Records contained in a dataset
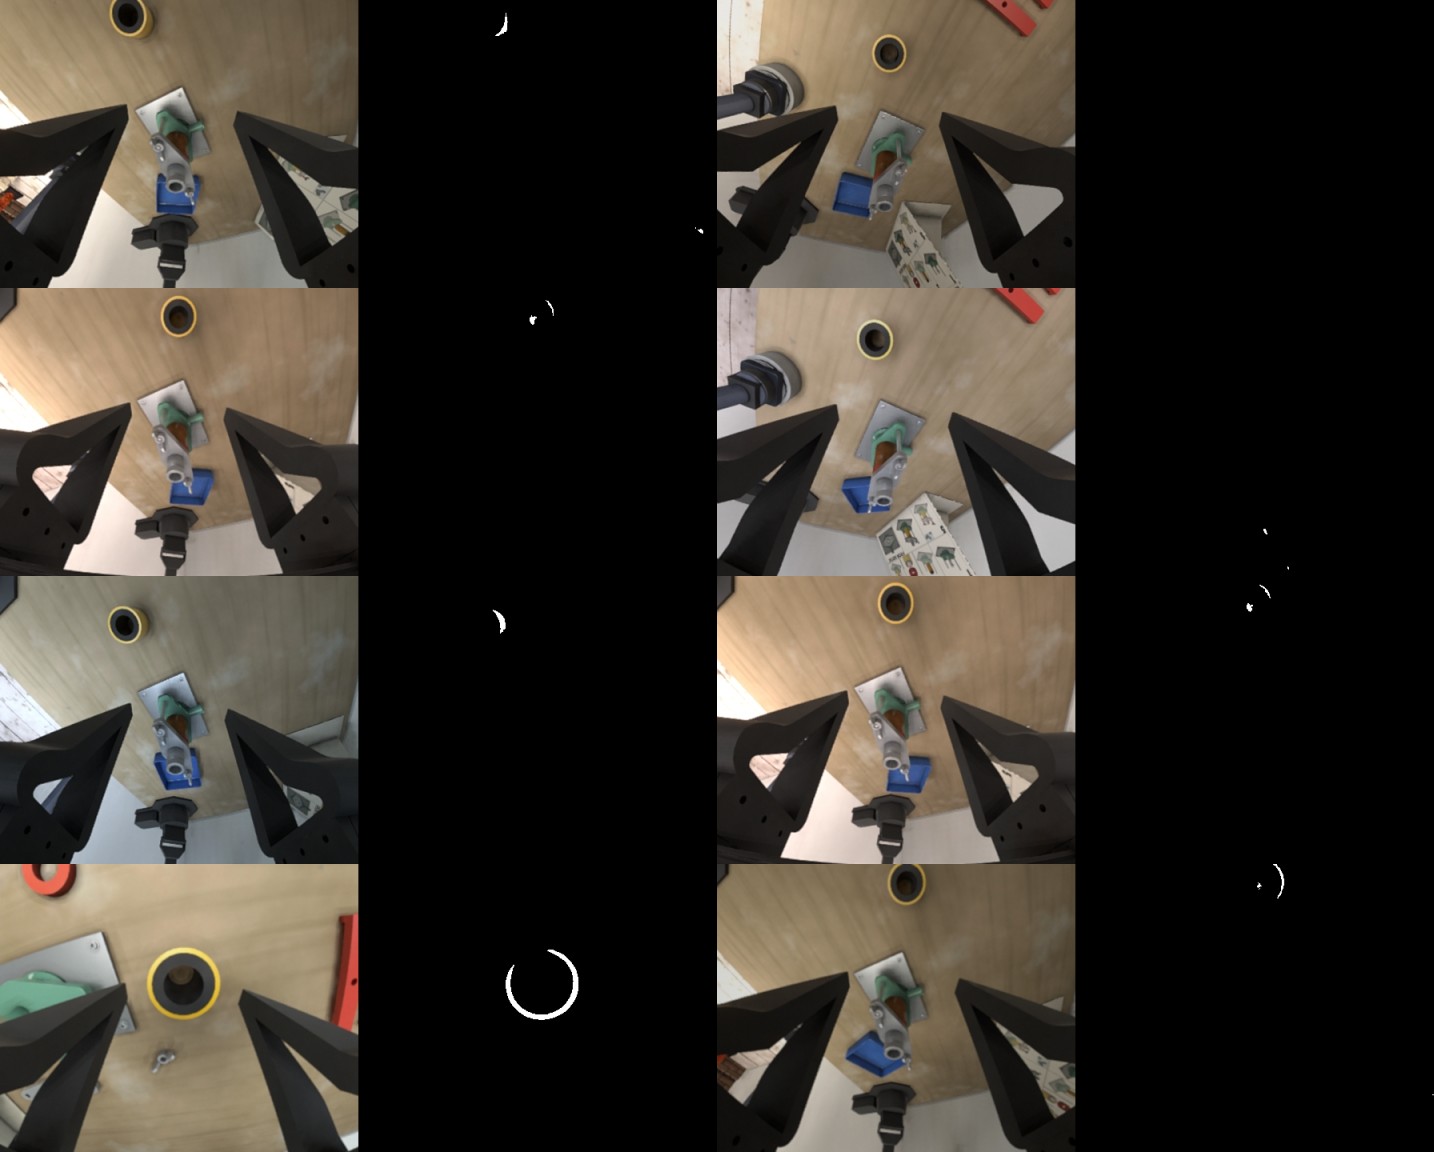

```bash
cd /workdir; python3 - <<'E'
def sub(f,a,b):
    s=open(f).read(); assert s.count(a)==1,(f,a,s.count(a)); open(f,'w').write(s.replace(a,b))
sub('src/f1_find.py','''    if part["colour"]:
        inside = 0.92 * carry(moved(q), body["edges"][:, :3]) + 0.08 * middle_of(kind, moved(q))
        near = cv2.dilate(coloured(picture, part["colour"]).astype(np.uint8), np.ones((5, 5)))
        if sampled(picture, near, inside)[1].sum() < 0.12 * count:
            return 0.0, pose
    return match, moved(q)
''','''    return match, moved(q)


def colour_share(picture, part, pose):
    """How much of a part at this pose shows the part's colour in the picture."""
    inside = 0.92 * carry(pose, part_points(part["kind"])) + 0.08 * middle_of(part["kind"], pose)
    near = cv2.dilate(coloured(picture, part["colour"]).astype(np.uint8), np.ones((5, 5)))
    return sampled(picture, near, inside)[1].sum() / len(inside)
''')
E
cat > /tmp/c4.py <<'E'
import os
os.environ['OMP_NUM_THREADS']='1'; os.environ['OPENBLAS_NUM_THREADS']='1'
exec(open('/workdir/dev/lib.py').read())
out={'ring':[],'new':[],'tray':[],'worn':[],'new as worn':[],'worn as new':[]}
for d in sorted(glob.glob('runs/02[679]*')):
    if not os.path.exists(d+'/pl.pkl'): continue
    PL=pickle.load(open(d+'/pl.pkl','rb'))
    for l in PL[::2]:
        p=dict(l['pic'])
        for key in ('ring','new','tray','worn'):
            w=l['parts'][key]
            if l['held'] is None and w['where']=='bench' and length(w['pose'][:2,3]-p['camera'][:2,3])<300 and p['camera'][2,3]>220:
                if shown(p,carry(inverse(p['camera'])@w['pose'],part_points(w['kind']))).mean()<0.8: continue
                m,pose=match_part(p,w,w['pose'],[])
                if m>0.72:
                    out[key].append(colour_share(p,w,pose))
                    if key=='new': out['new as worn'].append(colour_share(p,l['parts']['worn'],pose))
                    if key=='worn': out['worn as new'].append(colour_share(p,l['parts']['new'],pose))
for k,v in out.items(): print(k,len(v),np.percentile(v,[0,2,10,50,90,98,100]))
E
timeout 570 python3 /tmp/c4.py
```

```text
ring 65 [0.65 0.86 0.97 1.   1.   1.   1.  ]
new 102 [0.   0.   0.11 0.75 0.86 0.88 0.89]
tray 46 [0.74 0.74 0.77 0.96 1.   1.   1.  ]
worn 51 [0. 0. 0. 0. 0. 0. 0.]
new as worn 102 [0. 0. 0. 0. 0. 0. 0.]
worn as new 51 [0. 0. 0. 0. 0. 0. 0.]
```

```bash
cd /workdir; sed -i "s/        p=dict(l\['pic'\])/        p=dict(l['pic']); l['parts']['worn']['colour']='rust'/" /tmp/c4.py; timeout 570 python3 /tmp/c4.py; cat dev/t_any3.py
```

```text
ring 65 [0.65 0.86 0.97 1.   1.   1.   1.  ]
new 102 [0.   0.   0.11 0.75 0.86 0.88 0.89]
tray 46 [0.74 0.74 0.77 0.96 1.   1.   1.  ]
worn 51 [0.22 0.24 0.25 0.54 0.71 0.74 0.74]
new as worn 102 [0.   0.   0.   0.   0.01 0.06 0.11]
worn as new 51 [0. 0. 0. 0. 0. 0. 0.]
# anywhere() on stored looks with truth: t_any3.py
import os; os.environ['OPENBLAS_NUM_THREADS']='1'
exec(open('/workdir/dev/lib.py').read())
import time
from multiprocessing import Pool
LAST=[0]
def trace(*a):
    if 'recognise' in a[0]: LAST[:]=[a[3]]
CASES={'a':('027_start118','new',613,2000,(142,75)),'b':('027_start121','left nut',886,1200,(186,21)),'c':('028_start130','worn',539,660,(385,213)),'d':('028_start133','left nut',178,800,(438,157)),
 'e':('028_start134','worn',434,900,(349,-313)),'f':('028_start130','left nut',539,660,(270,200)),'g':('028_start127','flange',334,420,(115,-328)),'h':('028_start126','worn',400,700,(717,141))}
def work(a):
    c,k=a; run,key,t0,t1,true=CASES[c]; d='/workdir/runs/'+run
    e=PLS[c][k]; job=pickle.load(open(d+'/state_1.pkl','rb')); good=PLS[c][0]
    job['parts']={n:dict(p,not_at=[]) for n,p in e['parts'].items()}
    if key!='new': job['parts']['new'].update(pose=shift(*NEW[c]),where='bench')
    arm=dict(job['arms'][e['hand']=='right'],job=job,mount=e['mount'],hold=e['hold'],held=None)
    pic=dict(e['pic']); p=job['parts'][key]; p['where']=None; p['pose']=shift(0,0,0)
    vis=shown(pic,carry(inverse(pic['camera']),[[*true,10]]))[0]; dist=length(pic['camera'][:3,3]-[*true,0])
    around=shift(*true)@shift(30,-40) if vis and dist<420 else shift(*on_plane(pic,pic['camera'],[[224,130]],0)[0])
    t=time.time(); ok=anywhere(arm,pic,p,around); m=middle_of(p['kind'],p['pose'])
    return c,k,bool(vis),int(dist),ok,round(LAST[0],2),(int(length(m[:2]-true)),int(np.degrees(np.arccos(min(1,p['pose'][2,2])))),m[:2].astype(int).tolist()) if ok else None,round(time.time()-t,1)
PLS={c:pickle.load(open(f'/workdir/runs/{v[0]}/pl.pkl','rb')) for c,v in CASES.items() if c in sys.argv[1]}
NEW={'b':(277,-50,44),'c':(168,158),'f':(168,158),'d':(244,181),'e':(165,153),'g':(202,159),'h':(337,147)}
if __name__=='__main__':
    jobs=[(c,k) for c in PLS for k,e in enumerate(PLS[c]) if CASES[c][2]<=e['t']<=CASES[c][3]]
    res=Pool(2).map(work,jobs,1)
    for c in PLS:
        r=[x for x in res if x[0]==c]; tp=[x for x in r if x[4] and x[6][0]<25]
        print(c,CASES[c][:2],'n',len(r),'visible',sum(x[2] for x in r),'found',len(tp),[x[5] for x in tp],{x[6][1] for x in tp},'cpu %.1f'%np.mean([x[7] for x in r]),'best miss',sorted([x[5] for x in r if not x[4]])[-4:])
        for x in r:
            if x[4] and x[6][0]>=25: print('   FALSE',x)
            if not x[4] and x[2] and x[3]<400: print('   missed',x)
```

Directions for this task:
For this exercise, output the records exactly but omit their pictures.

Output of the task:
```bash
cd /workdir; python3 - <<'E'
def sub(f,a,b):
    s=open(f).read(); assert s.count(a)==1,(f,a,s.count(a)); open(f,'w').write(s.replace(a,b))
sub('src/f1_find.py','''    if part["colour"]:
        inside = 0.92 * carry(moved(q), body["edges"][:, :3]) + 0.08 * middle_of(kind, moved(q))
        near = cv2.dilate(coloured(picture, part["colour"]).astype(np.uint8), np.ones((5, 5)))
        if sampled(picture, near, inside)[1].sum() < 0.12 * count:
            return 0.0, pose
    return match, moved(q)
''','''    return match, moved(q)


def colour_share(picture, part, pose):
    """How much of a part at this pose shows the part's colour in the picture."""
    inside = 0.92 * carry(pose, part_points(part["kind"])) + 0.08 * middle_of(part["kind"], pose)
    near = cv2.dilate(coloured(picture, part["colour"]).astype(np.uint8), np.ones((5, 5)))
    return sampled(picture, near, inside)[1].sum() / len(inside)
''')
E
cat > /tmp/c4.py <<'E'
import os
os.environ['OMP_NUM_THREADS']='1'; os.environ['OPENBLAS_NUM_THREADS']='1'
exec(open('/workdir/dev/lib.py').read())
out={'ring':[],'new':[],'tray':[],'worn':[],'new as worn':[],'worn as new':[]}
for d in sorted(glob.glob('runs/02[679]*')):
    if not os.path.exists(d+'/pl.pkl'): continue
    PL=pickle.load(open(d+'/pl.pkl','rb'))
    for l in PL[::2]:
        p=dict(l['pic'])
        for key in ('ring','new','tray','worn'):
            w=l['parts'][key]
            if l['held'] is None and w['where']=='bench' and length(w['pose'][:2,3]-p['camera'][:2,3])<300 and p['camera'][2,3]>220:
                if shown(p,carry(inverse(p['camera'])@w['pose'],part_points(w['kind']))).mean()<0.8: continue
                m,pose=match_part(p,w,w['pose'],[])
                if m>0.72:
                    out[key].append(colour_share(p,w,pose))
                    if key=='new': out['new as worn'].append(colour_share(p,l['parts']['worn'],pose))
                    if key=='worn': out['worn as new'].append(colour_share(p,l['parts']['new'],pose))
for k,v in out.items(): print(k,len(v),np.percentile(v,[0,2,10,50,90,98,100]))
E
timeout 570 python3 /tmp/c4.py
```

```text
ring 65 [0.65 0.86 0.97 1.   1.   1.   1.  ]
new 102 [0.   0.   0.11 0.75 0.86 0.88 0.89]
tray 46 [0.74 0.74 0.77 0.96 1.   1.   1.  ]
worn 51 [0. 0. 0. 0. 0. 0. 0.]
new as worn 102 [0. 0. 0. 0. 0. 0. 0.]
worn as new 51 [0. 0. 0. 0. 0. 0. 0.]
```

```bash
cd /workdir; sed -i "s/        p=dict(l\['pic'\])/        p=dict(l['pic']); l['parts']['worn']['colour']='rust'/" /tmp/c4.py; timeout 570 python3 /tmp/c4.py; cat dev/t_any3.py
```

```text
ring 65 [0.65 0.86 0.97 1.   1.   1.   1.  ]
new 102 [0.   0.   0.11 0.75 0.86 0.88 0.89]
tray 46 [0.74 0.74 0.77 0.96 1.   1.   1.  ]
worn 51 [0.22 0.24 0.25 0.54 0.71 0.74 0.74]
new as worn 102 [0.   0.   0.   0.   0.01 0.06 0.11]
worn as new 51 [0. 0. 0. 0. 0. 0. 0.]
# anywhere() on stored looks with truth: t_any3.py
import os; os.environ['OPENBLAS_NUM_THREADS']='1'
exec(open('/workdir/dev/lib.py').read())
import time
from multiprocessing import Pool
LAST=[0]
def trace(*a):
    if 'recognise' in a[0]: LAST[:]=[a[3]]
CASES={'a':('027_start118','new',613,2000,(142,75)),'b':('027_start121','left nut',886,1200,(186,21)),'c':('028_start130','worn',539,660,(385,213)),'d':('028_start133','left nut',178,800,(438,157)),
 'e':('028_start134','worn',434,900,(349,-313)),'f':('028_start130','left nut',539,660,(270,200)),'g':('028_start127','flange',334,420,(115,-328)),'h':('028_start126','worn',400,700,(717,141))}
def work(a):
    c,k=a; run,key,t0,t1,true=CASES[c]; d='/workdir/runs/'+run
    e=PLS[c][k]; job=pickle.load(open(d+'/state_1.pkl','rb')); good=PLS[c][0]
    job['parts']={n:dict(p,not_at=[]) for n,p in e['parts'].items()}
    if key!='new': job['parts']['new'].update(pose=shift(*NEW[c]),where='bench')
    arm=dict(job['arms'][e['hand']=='right'],job=job,mount=e['mount'],hold=e['hold'],held=None)
    pic=dict(e['pic']); p=job['parts'][key]; p['where']=None; p['pose']=shift(0,0,0)
    vis=shown(pic,carry(inverse(pic['camera']),[[*true,10]]))[0]; dist=length(pic['camera'][:3,3]-[*true,0])
    around=shift(*true)@shift(30,-40) if vis and dist<420 else shift(*on_plane(pic,pic['camera'],[[224,130]],0)[0])
    t=time.time(); ok=anywhere(arm,pic,p,around); m=middle_of(p['kind'],p['pose'])
    return c,k,bool(vis),int(dist),ok,round(LAST[0],2),(int(length(m[:2]-true)),int(np.degrees(np.arccos(min(1,p['pose'][2,2])))),m[:2].astype(int).tolist()) if ok else None,round(time.time()-t,1)
PLS={c:pickle.load(open(f'/workdir/runs/{v[0]}/pl.pkl','rb')) for c,v in CASES.items() if c in sys.argv[1]}
NEW={'b':(277,-50,44),'c':(168,158),'f':(168,158),'d':(244,181),'e':(165,153),'g':(202,159),'h':(337,147)}
if __name__=='__main__':
    jobs=[(c,k) for c in PLS for k,e in enumerate(PLS[c]) if CASES[c][2]<=e['t']<=CASES[c][3]]
    res=Pool(2).map(work,jobs,1)
    for c in PLS:
        r=[x for x in res if x[0]==c]; tp=[x for x in r if x[4] and x[6][0]<25]
        print(c,CASES[c][:2],'n',len(r),'visible',sum(x[2] for x in r),'found',len(tp),[x[5] for x in tp],{x[6][1] for x in tp},'cpu %.1f'%np.mean([x[7] for x in r]),'best miss',sorted([x[5] for x in r if not x[4]])[-4:])
        for x in r:
            if x[4] and x[6][0]>=25: print('   FALSE',x)
            if not x[4] and x[2] and x[3]<400: print('   missed',x)
```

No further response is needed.